Australian food and beverage manufacturers have stepped-up to provide donations and financial support in the wake of the 2019-2020 bushfire disaster.
Coca-Cola Amatil has provided water and beverages to those fighting and affected by fires and on Monday announced financial relief. Support includes:
- $1 million from The Coca-Cola Foundation for The Salvation Army’s immediate disaster relief efforts in fire-affected communities;
- $250,000 from Coca-Cola Australia for the NSW Rural Fire Service, the Country Fire Authority Victoria, and the South Australian Country Fire Service Foundation; and
- Up to $375,000 from Coca-Cola Amatil in the form of employee matched giving to all registered charities, donated beverages and financial support for small business customers impacted in fire-affected zones.
Amatil had already donated 10,400 cases of water and Powerade – totalling at least 250,000 bottles – to bushfire emergency crews, and families in disaster recovery centres or have been evacuated from NSW, SA, and Victorian fire zones.

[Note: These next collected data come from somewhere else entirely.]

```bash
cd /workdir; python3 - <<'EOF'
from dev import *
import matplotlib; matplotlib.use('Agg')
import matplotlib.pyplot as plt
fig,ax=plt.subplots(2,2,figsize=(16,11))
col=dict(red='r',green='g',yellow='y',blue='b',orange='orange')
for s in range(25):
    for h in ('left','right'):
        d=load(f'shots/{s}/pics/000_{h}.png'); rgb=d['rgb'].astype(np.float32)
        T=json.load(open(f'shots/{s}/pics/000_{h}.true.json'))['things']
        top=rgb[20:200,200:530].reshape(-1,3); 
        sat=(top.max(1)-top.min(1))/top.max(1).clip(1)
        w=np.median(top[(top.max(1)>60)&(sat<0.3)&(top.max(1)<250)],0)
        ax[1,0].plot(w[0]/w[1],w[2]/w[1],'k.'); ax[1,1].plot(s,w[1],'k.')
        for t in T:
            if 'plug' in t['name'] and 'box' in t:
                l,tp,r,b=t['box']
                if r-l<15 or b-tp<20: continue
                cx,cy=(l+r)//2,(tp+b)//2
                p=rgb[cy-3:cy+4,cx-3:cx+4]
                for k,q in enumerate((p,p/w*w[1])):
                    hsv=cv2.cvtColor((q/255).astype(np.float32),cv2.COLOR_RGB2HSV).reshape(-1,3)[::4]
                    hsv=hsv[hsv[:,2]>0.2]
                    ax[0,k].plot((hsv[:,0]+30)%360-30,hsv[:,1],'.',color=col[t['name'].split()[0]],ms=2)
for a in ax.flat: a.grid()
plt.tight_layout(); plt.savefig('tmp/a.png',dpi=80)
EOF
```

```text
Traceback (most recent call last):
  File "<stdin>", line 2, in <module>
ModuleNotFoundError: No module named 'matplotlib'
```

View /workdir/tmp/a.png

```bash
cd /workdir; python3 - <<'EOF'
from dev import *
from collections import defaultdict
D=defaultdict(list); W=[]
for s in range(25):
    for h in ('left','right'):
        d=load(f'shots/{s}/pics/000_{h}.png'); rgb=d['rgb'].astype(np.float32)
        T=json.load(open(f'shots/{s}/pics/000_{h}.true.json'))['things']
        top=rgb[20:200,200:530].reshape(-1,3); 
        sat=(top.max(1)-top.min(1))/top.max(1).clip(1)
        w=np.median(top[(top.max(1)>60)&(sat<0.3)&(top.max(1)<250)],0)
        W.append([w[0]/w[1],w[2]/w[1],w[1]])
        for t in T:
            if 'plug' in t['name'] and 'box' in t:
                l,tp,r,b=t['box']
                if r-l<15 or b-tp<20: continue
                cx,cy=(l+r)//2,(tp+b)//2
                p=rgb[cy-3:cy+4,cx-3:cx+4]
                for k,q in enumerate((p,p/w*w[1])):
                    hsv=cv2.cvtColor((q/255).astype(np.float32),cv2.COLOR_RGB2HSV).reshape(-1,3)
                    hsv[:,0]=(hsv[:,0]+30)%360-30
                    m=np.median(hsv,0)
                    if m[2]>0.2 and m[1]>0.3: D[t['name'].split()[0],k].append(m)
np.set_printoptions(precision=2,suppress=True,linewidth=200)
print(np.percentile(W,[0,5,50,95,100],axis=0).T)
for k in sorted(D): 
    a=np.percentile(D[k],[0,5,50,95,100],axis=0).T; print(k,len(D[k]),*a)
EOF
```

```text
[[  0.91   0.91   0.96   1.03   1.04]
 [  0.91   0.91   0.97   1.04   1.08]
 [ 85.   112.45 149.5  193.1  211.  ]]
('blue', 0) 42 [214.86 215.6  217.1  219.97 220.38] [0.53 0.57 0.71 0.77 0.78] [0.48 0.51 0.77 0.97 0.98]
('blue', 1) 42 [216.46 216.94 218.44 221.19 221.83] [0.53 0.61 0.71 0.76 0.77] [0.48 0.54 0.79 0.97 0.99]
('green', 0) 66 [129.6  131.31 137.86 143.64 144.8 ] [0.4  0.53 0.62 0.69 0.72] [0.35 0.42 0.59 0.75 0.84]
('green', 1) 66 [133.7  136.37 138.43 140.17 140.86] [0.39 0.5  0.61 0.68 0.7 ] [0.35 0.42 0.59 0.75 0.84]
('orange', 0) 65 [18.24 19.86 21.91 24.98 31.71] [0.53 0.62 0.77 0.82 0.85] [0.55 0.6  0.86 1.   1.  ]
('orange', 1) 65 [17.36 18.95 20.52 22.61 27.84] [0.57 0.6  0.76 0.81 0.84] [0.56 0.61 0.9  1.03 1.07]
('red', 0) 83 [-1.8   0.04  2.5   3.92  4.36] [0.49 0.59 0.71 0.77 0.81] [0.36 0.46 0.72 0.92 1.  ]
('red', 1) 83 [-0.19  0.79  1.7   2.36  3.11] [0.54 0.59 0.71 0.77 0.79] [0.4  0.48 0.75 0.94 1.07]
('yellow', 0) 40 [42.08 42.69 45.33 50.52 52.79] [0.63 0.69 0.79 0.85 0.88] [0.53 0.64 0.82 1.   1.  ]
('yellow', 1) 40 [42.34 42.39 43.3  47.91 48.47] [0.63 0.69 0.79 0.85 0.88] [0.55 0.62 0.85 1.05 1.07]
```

Amatil managing director Peter West said businesses should do their part in helping out at a time of national crisis. “Business has a role to play in emergency situations, alongside government and others in the community.
“Bottling and distribution are our strengths, so we think we can play an effective role with donations of water and other beverages to displaced families and those on the front line,” he said.
Amatil has also established a matched giving appeal, matching donations made by its employees, with the Salvation Army.
JBS supports trust for children
Leading meat processing and food manufacturer JBS Australia has donated $1 million to the Australian Volunteer Trust, a permanent ongoing fund to support children of volunteers who have died fighting the recent fires as well as any future disasters.
The trust was established by the Business Council of Australia in partnership with Equity Trustees.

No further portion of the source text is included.